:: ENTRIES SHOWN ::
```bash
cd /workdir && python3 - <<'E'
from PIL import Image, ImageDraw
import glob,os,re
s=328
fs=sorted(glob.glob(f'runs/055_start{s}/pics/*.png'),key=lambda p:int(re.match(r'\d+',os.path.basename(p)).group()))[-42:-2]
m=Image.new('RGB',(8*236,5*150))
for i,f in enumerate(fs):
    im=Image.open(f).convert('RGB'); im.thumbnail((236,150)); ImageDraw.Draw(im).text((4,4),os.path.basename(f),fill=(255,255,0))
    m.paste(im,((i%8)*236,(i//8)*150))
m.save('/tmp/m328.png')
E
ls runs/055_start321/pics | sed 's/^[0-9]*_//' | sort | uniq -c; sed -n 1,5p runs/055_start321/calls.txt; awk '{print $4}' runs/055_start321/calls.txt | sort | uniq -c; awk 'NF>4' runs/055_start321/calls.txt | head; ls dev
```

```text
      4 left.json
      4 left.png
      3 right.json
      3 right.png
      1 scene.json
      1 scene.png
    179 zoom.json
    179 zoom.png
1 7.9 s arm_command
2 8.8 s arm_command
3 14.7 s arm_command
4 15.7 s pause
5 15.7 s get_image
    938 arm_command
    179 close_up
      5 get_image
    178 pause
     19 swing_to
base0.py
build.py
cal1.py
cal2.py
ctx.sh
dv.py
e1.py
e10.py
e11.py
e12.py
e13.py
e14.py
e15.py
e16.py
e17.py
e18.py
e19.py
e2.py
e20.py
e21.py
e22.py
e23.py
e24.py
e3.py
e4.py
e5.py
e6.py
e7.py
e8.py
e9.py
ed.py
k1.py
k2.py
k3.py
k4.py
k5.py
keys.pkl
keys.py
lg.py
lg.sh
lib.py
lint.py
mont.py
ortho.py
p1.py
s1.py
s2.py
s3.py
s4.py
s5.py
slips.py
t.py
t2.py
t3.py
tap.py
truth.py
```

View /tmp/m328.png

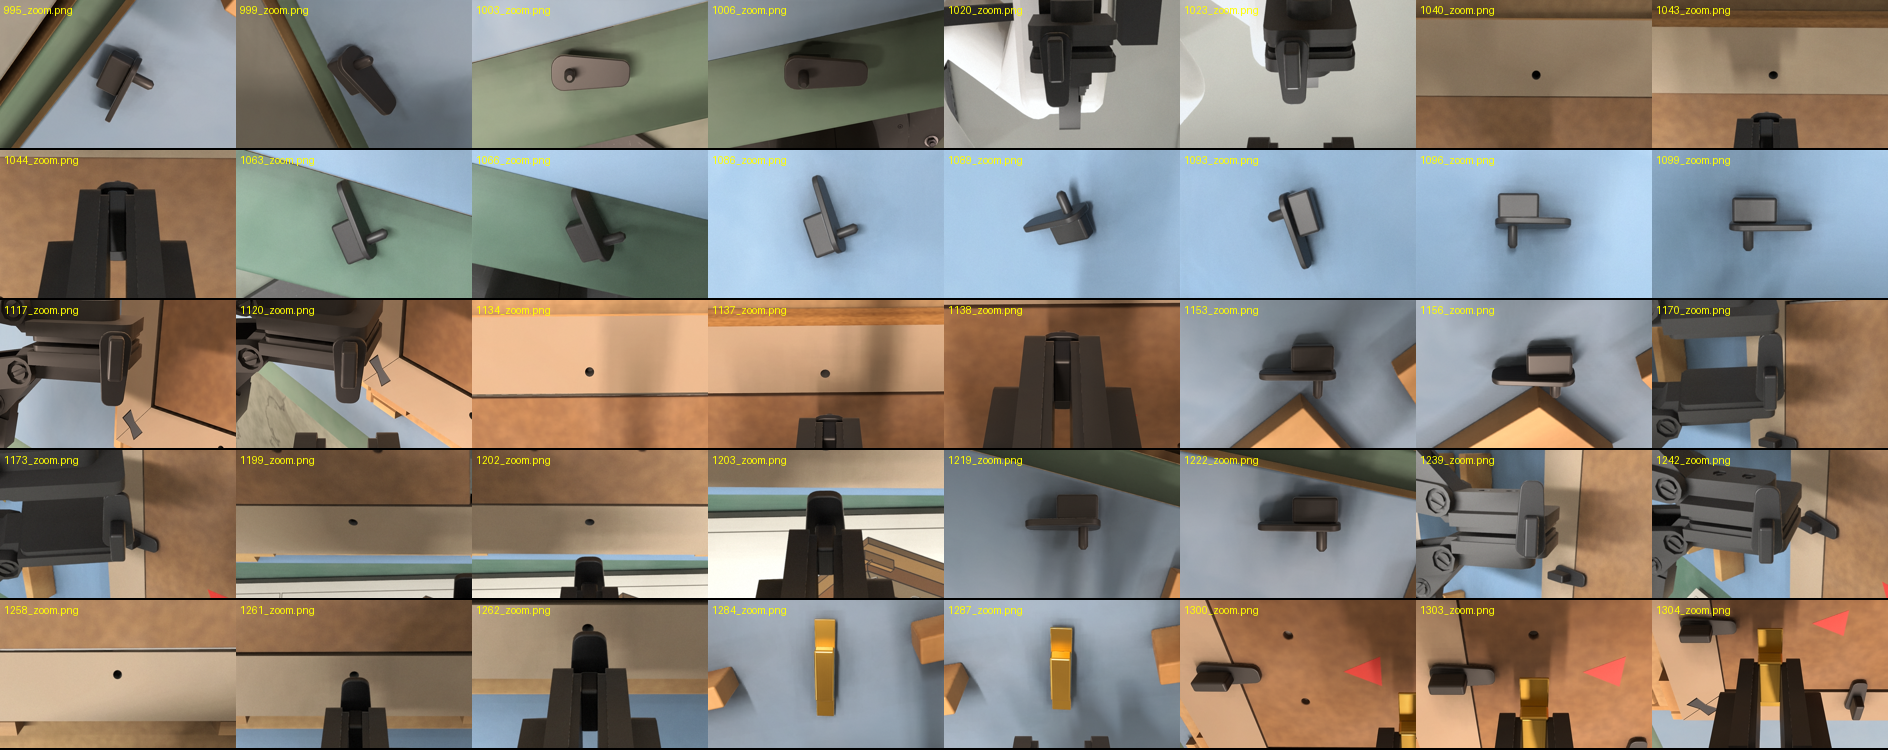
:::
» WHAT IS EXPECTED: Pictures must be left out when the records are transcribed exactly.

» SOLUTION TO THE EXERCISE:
```bash
cd /workdir && python3 - <<'E'
from PIL import Image, ImageDraw
import glob,os,re
s=328
fs=sorted(glob.glob(f'runs/055_start{s}/pics/*.png'),key=lambda p:int(re.match(r'\d+',os.path.basename(p)).group()))[-42:-2]
m=Image.new('RGB',(8*236,5*150))
for i,f in enumerate(fs):
    im=Image.open(f).convert('RGB'); im.thumbnail((236,150)); ImageDraw.Draw(im).text((4,4),os.path.basename(f),fill=(255,255,0))
    m.paste(im,((i%8)*236,(i//8)*150))
m.save('/tmp/m328.png')
E
ls runs/055_start321/pics | sed 's/^[0-9]*_//' | sort | uniq -c; sed -n 1,5p runs/055_start321/calls.txt; awk '{print $4}' runs/055_start321/calls.txt | sort | uniq -c; awk 'NF>4' runs/055_start321/calls.txt | head; ls dev
```

```text
      4 left.json
      4 left.png
      3 right.json
      3 right.png
      1 scene.json
      1 scene.png
    179 zoom.json
    179 zoom.png
1 7.9 s arm_command
2 8.8 s arm_command
3 14.7 s arm_command
4 15.7 s pause
5 15.7 s get_image
    938 arm_command
    179 close_up
      5 get_image
    178 pause
     19 swing_to
base0.py
build.py
cal1.py
cal2.py
ctx.sh
dv.py
e1.py
e10.py
e11.py
e12.py
e13.py
e14.py
e15.py
e16.py
e17.py
e18.py
e19.py
e2.py
e20.py
e21.py
e22.py
e23.py
e24.py
e3.py
e4.py
e5.py
e6.py
e7.py
e8.py
e9.py
ed.py
k1.py
k2.py
k3.py
k4.py
k5.py
keys.pkl
keys.py
lg.py
lg.sh
lib.py
lint.py
mont.py
ortho.py
p1.py
s1.py
s2.py
s3.py
s4.py
s5.py
slips.py
t.py
t2.py
t3.py
tap.py
truth.py
```

View /tmp/m328.png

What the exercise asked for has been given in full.